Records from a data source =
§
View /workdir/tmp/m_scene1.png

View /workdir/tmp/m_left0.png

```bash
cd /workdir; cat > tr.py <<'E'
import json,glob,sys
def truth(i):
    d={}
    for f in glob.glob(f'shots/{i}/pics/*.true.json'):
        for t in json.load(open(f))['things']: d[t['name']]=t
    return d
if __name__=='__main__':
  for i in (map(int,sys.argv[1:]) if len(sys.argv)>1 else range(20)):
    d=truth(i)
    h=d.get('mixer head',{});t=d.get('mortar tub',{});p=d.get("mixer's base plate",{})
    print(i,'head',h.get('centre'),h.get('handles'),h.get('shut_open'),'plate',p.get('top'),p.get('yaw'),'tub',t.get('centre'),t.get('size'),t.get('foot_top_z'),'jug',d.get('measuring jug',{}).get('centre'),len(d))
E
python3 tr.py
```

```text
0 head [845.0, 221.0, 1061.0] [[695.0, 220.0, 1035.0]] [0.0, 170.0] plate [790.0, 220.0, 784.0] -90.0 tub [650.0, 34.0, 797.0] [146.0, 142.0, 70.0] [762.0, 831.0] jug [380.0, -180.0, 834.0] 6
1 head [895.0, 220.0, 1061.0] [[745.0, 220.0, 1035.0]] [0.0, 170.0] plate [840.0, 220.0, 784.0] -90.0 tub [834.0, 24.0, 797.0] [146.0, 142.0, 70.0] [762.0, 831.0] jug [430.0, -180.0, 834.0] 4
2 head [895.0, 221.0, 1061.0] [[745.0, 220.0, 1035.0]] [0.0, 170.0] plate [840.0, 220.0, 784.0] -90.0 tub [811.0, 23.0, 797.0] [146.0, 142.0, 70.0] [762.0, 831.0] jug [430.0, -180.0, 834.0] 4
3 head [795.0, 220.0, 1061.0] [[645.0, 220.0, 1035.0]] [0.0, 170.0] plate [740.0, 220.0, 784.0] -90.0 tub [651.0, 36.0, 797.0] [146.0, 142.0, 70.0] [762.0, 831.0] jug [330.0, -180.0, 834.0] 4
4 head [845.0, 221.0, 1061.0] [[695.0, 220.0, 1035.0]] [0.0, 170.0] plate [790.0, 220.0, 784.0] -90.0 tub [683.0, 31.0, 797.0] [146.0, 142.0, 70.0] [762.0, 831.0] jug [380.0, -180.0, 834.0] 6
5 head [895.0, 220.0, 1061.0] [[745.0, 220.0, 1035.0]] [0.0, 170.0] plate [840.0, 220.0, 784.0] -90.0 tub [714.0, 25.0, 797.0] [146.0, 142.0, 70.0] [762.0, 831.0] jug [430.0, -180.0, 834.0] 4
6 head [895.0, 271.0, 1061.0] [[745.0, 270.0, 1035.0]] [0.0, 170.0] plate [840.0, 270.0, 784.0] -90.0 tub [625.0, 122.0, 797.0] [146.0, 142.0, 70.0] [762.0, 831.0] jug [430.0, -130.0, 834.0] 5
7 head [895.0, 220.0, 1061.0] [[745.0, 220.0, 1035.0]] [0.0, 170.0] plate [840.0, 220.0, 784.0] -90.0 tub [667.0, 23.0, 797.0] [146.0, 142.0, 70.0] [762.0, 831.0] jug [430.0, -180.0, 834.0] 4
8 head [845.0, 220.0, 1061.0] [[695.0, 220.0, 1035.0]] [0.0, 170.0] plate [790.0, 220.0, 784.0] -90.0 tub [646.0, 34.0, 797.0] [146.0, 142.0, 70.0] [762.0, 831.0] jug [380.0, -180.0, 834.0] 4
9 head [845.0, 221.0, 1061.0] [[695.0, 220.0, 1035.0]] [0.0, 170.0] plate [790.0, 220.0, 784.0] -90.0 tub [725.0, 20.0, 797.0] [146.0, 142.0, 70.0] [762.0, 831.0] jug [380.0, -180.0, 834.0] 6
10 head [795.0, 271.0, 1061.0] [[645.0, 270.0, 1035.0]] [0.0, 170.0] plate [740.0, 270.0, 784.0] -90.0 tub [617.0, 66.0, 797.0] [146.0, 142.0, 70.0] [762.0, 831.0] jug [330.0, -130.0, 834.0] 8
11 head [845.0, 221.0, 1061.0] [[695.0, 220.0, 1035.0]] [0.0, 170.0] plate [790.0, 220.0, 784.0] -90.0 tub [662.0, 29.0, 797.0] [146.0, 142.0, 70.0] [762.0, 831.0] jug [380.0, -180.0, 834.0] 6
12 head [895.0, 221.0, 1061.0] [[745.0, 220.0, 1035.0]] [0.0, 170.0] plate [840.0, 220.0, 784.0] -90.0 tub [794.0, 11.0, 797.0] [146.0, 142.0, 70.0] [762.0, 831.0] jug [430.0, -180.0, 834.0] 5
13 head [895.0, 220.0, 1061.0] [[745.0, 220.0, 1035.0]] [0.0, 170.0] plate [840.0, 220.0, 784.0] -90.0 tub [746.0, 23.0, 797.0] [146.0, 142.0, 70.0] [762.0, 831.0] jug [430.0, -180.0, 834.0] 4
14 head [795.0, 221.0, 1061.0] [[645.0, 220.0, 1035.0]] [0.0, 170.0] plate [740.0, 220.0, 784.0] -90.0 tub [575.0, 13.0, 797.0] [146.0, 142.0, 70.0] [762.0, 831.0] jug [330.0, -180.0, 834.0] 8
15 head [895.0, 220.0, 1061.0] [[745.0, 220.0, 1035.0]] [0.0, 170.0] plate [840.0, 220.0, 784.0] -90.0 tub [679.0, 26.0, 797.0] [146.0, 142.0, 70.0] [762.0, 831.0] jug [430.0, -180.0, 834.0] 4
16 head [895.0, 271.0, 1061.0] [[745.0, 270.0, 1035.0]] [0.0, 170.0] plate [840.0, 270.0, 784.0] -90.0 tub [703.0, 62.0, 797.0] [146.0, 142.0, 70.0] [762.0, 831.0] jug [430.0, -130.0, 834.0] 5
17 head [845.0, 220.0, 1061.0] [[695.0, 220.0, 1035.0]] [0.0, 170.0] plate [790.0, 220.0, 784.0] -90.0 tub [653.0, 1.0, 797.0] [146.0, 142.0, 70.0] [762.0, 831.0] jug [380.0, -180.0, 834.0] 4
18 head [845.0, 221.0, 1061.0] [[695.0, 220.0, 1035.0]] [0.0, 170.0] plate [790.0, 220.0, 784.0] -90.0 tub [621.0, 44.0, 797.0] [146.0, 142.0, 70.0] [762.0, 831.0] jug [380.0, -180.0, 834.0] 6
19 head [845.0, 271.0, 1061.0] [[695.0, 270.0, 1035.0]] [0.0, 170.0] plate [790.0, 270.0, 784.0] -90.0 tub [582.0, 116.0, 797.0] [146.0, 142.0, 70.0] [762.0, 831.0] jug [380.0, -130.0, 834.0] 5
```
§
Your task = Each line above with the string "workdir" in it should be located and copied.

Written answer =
View /workdir/tmp/m_scene1.png
View /workdir/tmp/m_left0.png
cd /workdir; cat > tr.py <<'E'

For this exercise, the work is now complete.